改めて、コーヒーの世界には、これらを客観的に検証する方法論、技術論は、かろうじてカッピングスキルのみしかありません。焙煎や淹れ方、楽しみ方のオピニオンは、コーヒー豆をたくさん売れている人や見た目がオサレな人の味格と向上心の多寡と、本当にコーヒーを楽しみたいか、金儲けとみなしているかの度量によって紡ぎだされるコトバに左右されています。おいしいコーヒーを求めるならば、まずはわたしたち飲む側の人たちすべてが、常に新しく出てくる理論や方法論に寛容であることが求められると思います。でないと、本当に絶対的に評価できる手法が完成した時に、それを取り込むことができないと思うからです。誰かの理屈やスタイルにぶら下がってしまったら最後。それは思考の硬直化を意味します。本当のおいしさには永遠に達することができないのではないでしょうか?

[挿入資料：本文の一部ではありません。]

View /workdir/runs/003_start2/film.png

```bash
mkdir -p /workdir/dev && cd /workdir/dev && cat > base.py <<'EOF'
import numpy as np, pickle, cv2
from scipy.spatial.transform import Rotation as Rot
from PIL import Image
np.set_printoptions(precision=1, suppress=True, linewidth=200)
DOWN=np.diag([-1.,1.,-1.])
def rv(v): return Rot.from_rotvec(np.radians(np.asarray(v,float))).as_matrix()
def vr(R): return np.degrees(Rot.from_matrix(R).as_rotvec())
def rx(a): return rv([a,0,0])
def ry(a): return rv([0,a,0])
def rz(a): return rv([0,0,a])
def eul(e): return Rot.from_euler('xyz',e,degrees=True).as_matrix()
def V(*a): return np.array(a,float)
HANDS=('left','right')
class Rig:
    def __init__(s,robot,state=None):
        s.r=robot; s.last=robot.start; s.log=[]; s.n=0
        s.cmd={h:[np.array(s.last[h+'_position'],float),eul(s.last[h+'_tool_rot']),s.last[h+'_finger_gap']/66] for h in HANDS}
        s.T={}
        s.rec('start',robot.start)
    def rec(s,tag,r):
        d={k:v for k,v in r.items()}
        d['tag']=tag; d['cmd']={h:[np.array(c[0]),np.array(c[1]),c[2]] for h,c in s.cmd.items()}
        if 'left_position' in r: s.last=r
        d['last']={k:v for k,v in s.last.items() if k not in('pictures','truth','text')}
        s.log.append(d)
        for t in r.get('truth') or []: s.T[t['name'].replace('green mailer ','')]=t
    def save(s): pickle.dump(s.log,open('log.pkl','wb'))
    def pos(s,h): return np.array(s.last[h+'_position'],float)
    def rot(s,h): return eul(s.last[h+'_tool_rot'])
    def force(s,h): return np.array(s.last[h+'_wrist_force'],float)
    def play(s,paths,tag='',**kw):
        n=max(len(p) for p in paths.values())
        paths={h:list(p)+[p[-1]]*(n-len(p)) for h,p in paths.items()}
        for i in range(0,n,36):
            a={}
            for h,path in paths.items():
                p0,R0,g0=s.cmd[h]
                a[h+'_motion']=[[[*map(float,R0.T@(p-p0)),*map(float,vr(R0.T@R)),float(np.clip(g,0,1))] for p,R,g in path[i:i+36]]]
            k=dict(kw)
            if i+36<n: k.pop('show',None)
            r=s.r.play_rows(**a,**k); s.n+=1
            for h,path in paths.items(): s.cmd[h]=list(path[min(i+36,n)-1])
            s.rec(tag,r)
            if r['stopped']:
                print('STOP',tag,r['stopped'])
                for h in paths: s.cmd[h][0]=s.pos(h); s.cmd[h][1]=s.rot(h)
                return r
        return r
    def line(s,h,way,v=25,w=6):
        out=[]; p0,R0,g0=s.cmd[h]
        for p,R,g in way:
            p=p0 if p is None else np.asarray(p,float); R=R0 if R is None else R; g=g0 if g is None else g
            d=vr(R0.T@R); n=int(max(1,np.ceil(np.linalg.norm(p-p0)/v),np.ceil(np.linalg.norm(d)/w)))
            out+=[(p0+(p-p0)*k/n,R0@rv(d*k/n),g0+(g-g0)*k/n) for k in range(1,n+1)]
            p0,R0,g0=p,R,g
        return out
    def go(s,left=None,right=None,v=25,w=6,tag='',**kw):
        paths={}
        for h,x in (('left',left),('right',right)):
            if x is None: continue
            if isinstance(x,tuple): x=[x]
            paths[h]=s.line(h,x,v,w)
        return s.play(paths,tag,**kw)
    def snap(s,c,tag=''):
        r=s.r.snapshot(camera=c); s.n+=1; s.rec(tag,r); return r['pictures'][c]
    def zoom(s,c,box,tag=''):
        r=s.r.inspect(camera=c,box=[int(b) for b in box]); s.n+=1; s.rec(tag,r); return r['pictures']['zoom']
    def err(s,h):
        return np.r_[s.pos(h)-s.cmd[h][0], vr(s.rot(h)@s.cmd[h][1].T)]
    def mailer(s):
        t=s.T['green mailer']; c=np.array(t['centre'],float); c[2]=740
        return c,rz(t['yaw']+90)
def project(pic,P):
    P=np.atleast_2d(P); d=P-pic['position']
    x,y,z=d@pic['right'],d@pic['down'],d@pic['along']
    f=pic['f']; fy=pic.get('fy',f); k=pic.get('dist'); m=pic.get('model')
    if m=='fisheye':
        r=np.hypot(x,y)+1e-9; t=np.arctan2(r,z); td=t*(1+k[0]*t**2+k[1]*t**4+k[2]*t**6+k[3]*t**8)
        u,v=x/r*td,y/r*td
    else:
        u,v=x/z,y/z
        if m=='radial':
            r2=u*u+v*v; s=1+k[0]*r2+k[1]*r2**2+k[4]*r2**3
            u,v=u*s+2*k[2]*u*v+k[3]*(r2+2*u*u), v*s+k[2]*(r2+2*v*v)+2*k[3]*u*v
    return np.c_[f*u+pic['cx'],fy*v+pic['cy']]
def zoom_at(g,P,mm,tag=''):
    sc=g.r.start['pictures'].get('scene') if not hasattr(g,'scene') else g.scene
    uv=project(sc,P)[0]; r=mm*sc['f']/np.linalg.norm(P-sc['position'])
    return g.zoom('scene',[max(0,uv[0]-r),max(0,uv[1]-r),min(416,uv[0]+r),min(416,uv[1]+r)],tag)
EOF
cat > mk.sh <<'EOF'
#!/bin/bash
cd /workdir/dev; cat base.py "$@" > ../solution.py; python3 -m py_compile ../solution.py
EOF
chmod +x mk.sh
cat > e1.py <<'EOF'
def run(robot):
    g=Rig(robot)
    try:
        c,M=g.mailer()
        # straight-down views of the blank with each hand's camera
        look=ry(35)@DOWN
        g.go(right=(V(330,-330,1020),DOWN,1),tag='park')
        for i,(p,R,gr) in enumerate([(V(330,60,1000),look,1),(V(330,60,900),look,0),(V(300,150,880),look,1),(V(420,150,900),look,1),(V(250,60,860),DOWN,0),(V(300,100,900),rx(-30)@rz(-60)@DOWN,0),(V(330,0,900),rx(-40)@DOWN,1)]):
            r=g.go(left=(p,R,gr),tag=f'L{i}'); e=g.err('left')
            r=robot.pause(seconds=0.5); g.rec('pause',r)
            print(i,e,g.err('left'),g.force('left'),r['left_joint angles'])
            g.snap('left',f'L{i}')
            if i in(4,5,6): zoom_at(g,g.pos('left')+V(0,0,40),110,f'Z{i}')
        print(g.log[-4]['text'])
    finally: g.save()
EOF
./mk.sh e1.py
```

ゆるコーヒー会では、隠れたテーマとして、これら4つの課題に、莫大な量の経験値を積み重ねて共有していくことで、近づいていこうと思います。
「答えなのではないか?」というものに近づいたとしても、近似値に過ぎないのは百も承知です。

しかし、今、ここにあるコーヒーを、今、少しでもおいしく楽しみたいと思うし、あした楽しむコーヒーはもっとおいしいものにしたいと思うから、絶対的な検査機器の発明や、科学的根拠に基づく論文発表を待ってはいられません。みんなで淹れたり、テースティングをしたりと、できることをやれるときに集まってガヤガヤやることを積み重ねて、コーヒーを楽しむということを総合的に、いつのまにか参加者みんなで高めていけるところにしたいと思います。